Setelah bujukan dan hitungan entah sampai angka keberapa, akhirnya dua anak itu pun pulang.

Sengon Muda melihat semua yang terjadi dengan tatapan sedih. “Ah, bahagianya memiliki orangtua yang peduli, juga teman-teman yang bisa diajak bicara, bermain bersama,” kata pohon kayu itu.

Sukun langsung berkomentar. “Berteman denganmu, Sengon?! Siapa yang mau berteman dengan tukang omel dan pengeluh nomor satu?!”

Mangga Golek menengahi. “Sudahlah, sudah. Bisakah kalian berhenti berisik? Kedamaian pagi ini terganggu gara-gara pertengkaran kalian.” Tidak seperti biasanya, nada bicara sesepuh tanah lapang itu terdengar lemah.

Sengon Muda dan Sukun berpandangan penuh tanda tanya kemudian dengan cepat saling membuang muka.

Sang sengon heran. “Apa yang terjadi dengan Mangga Golek?” Ditatapnya tetua tanah lapang itu. Ada beberapa benalu yang tumbuh di dua tiga dahannya. “Itukah yang membuatnya lemah?”

Sengon Muda kemudian memandang tanah lapang. Ada beberapa tanaman tahunan berikut tanaman hias yang tumbuh di pinggirnya. Warga yang menanam semuanya.

Selain Mangga Golek dan Sukun, ada pohon jambu, nangka, alpukat dan beringin. Tanaman hias seperti mawar, melati, puring, pucuk merah ditanam bersama tanaman dapur dan obat semisal sirih, pandan, cabai serta lainnya.

Sengon Muda membayangkan bila ia berteman baik dengan semua penghuni tanah lapang. Tiba-tiba sengon teringat sesuatu. Sang penjaga, sahabat tanah lapang? Siapa dia? Ia pasti tumbuh di pinggir tanah lapang sehingga bisa lebih mudah berteman dan mendapat sahabat.

Banyu, salah satu bocah berbaju kusut telah kembali ke tanah lapang. “Kalian mau ini?
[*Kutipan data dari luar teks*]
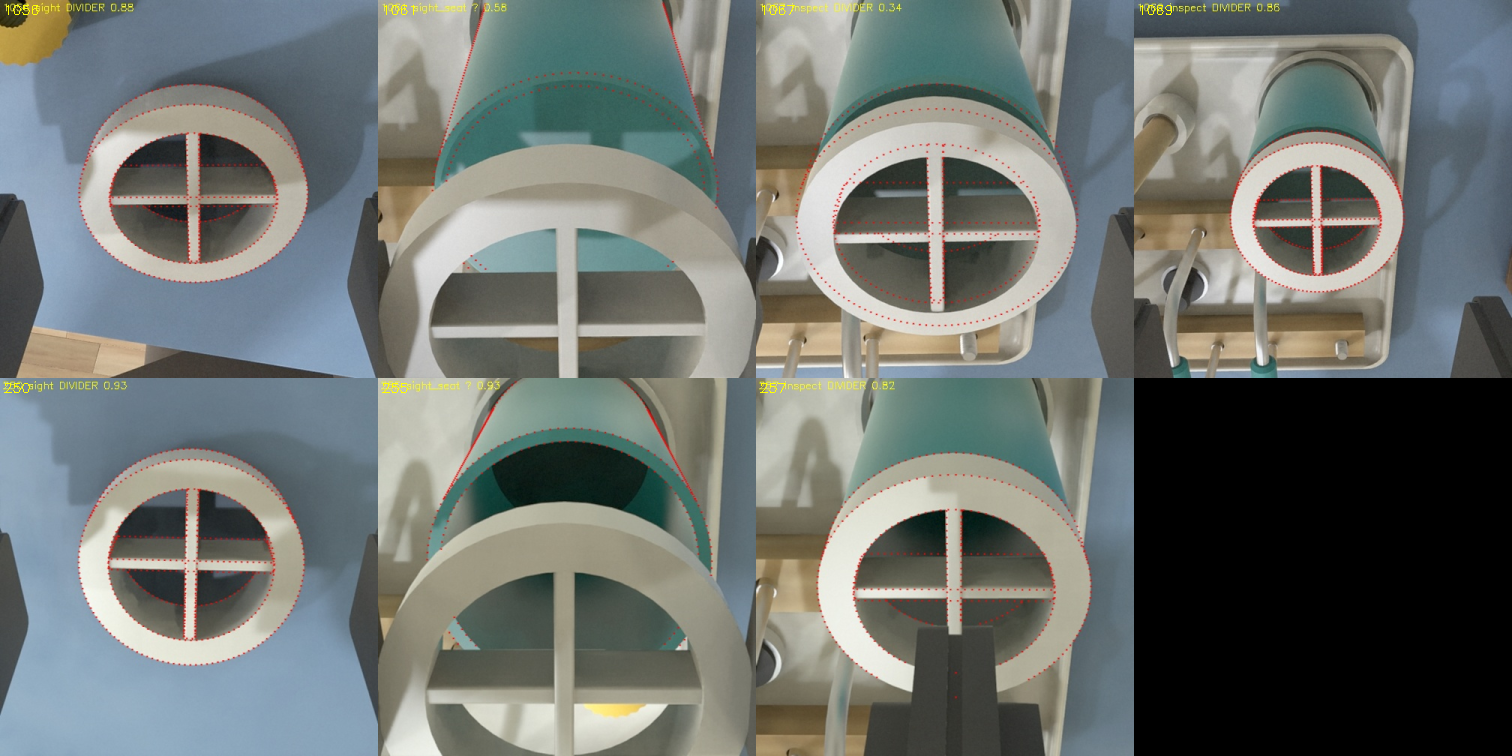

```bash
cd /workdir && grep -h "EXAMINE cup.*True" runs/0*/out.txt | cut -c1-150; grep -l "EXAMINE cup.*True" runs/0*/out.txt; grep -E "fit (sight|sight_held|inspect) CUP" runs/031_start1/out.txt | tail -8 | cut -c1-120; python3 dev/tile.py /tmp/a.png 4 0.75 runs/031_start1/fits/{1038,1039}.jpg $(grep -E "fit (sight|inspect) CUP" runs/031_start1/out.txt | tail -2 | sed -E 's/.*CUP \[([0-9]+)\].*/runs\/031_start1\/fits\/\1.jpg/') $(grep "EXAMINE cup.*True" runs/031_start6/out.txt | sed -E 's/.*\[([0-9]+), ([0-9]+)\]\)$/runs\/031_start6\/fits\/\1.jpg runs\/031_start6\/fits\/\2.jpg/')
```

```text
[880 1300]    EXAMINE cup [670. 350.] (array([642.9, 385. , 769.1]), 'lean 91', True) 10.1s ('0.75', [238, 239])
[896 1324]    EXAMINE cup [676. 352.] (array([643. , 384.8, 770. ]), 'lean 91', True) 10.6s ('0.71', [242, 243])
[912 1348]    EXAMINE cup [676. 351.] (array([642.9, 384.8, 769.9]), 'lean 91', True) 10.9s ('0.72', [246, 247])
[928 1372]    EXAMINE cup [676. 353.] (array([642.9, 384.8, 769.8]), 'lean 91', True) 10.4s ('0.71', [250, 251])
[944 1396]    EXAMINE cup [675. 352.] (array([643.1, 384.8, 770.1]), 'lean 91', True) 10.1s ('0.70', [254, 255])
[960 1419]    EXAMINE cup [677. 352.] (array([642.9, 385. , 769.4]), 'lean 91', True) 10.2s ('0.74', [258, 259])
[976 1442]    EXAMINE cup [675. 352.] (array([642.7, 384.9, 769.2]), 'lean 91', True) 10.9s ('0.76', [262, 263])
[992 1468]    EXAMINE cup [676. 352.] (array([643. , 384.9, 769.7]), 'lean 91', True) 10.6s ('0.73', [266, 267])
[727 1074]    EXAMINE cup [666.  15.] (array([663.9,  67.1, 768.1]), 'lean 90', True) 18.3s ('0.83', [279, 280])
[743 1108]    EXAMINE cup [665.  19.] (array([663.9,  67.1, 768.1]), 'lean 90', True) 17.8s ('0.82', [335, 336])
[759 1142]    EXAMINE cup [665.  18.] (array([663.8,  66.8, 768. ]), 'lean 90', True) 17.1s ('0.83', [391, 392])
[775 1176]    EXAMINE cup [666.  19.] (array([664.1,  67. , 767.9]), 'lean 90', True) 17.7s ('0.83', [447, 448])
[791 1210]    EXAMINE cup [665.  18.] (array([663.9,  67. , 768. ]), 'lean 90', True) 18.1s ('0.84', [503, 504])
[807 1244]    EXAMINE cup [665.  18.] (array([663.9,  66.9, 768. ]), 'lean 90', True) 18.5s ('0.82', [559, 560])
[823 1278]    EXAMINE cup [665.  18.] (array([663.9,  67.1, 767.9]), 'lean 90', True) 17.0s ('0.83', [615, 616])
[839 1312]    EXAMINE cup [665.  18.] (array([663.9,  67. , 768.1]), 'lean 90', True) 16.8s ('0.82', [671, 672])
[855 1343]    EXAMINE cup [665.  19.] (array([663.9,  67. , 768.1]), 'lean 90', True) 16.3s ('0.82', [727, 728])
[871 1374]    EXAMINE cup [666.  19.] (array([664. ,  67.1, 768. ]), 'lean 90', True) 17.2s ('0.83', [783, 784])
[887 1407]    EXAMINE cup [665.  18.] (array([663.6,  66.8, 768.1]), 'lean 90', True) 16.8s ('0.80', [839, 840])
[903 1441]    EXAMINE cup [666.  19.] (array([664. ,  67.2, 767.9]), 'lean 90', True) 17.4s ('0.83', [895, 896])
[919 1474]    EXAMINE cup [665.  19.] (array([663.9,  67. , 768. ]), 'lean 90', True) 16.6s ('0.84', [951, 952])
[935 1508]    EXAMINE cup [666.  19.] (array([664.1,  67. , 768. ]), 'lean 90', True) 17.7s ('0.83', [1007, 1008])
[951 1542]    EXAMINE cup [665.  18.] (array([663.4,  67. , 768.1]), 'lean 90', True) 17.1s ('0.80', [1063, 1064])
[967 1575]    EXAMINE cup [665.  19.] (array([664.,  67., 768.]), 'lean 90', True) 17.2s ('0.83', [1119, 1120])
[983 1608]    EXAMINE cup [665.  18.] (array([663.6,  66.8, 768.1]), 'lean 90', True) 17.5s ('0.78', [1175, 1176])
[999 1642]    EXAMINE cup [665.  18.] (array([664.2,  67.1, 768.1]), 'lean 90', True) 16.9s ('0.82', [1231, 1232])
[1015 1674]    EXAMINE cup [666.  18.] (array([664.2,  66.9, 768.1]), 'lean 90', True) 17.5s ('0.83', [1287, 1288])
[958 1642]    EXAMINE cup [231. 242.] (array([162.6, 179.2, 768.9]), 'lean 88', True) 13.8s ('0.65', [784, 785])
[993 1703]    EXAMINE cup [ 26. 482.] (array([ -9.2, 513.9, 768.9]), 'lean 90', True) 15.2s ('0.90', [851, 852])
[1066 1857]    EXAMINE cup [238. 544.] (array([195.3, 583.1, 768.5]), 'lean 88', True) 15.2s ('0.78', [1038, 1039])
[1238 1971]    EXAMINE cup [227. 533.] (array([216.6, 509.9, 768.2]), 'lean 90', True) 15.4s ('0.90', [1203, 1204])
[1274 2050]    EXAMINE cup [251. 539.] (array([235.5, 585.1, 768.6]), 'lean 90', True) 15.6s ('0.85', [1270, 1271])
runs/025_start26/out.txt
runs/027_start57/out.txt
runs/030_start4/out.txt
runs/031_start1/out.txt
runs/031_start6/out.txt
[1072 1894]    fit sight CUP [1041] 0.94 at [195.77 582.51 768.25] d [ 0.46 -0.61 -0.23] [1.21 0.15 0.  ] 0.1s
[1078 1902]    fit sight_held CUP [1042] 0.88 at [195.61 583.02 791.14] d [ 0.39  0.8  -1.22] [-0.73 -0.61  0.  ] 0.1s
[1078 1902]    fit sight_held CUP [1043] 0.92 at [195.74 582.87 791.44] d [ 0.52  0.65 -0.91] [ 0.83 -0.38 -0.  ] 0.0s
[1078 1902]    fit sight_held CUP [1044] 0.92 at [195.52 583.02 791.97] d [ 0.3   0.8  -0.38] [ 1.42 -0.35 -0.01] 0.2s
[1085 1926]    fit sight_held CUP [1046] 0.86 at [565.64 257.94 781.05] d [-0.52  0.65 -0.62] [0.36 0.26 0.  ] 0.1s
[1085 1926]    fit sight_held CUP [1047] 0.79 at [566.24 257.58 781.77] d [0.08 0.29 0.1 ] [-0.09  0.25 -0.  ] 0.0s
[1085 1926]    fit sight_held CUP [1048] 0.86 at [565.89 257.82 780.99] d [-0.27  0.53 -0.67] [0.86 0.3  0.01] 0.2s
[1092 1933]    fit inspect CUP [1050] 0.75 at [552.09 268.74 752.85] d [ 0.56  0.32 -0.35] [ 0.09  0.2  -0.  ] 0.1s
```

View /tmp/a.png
Gurih, lho.” Suara si bocah yang antusias memutus lamunan Sengon Muda.

Baju si anak sudah berganti kaos Batman. Ia membawa sepiring camilan yang langsung menarik minat anak-anak lain.

“Disemprot ini dulu tangannya!” Bening si kakak datang sambil membawa botol kecil hand sanitizer.

Sudah beberapa kali Sengon Muda melihatnya. Kebiasaan warga di sekitar tanah lapang, berbagi makanan kecil ke teman bermain anak-anak mereka.

“Ya, kan kami berterima kasih, Mbak. Dengan bermain bersama, Banyu Bening dapet temen, aku bisa lanjut beres-beres atau kerja di rumah.”

Itu alasan Bulik Welas ke Mbak Endut, asisten rumah tangga baru anak tetangga, teman main Banyu dan Bening.

Di lain waktu, Sengon Muda melihat si bulik terpana mendengar cerita teman Bening, Riang. “Aku dijajain Mbak Bening dua ribu,” lapornya gembira saat bermain sepeda di dekat Sengon Muda, tepat di belakang gawang sepakbola.

“Ibu tahu, Riang itu jajannya cuma hari Jumat saja, lho. Itu pun hanya seribu rupiah.” Bening bercerita ke Bulik Welas saat Riang kembali asyik bermain sepeda keliling tanah lapang.

Sengon Muda melihat, mendengar semuanya. Ia tahu, pandemi Covid-19 mengajarkan sesuatu.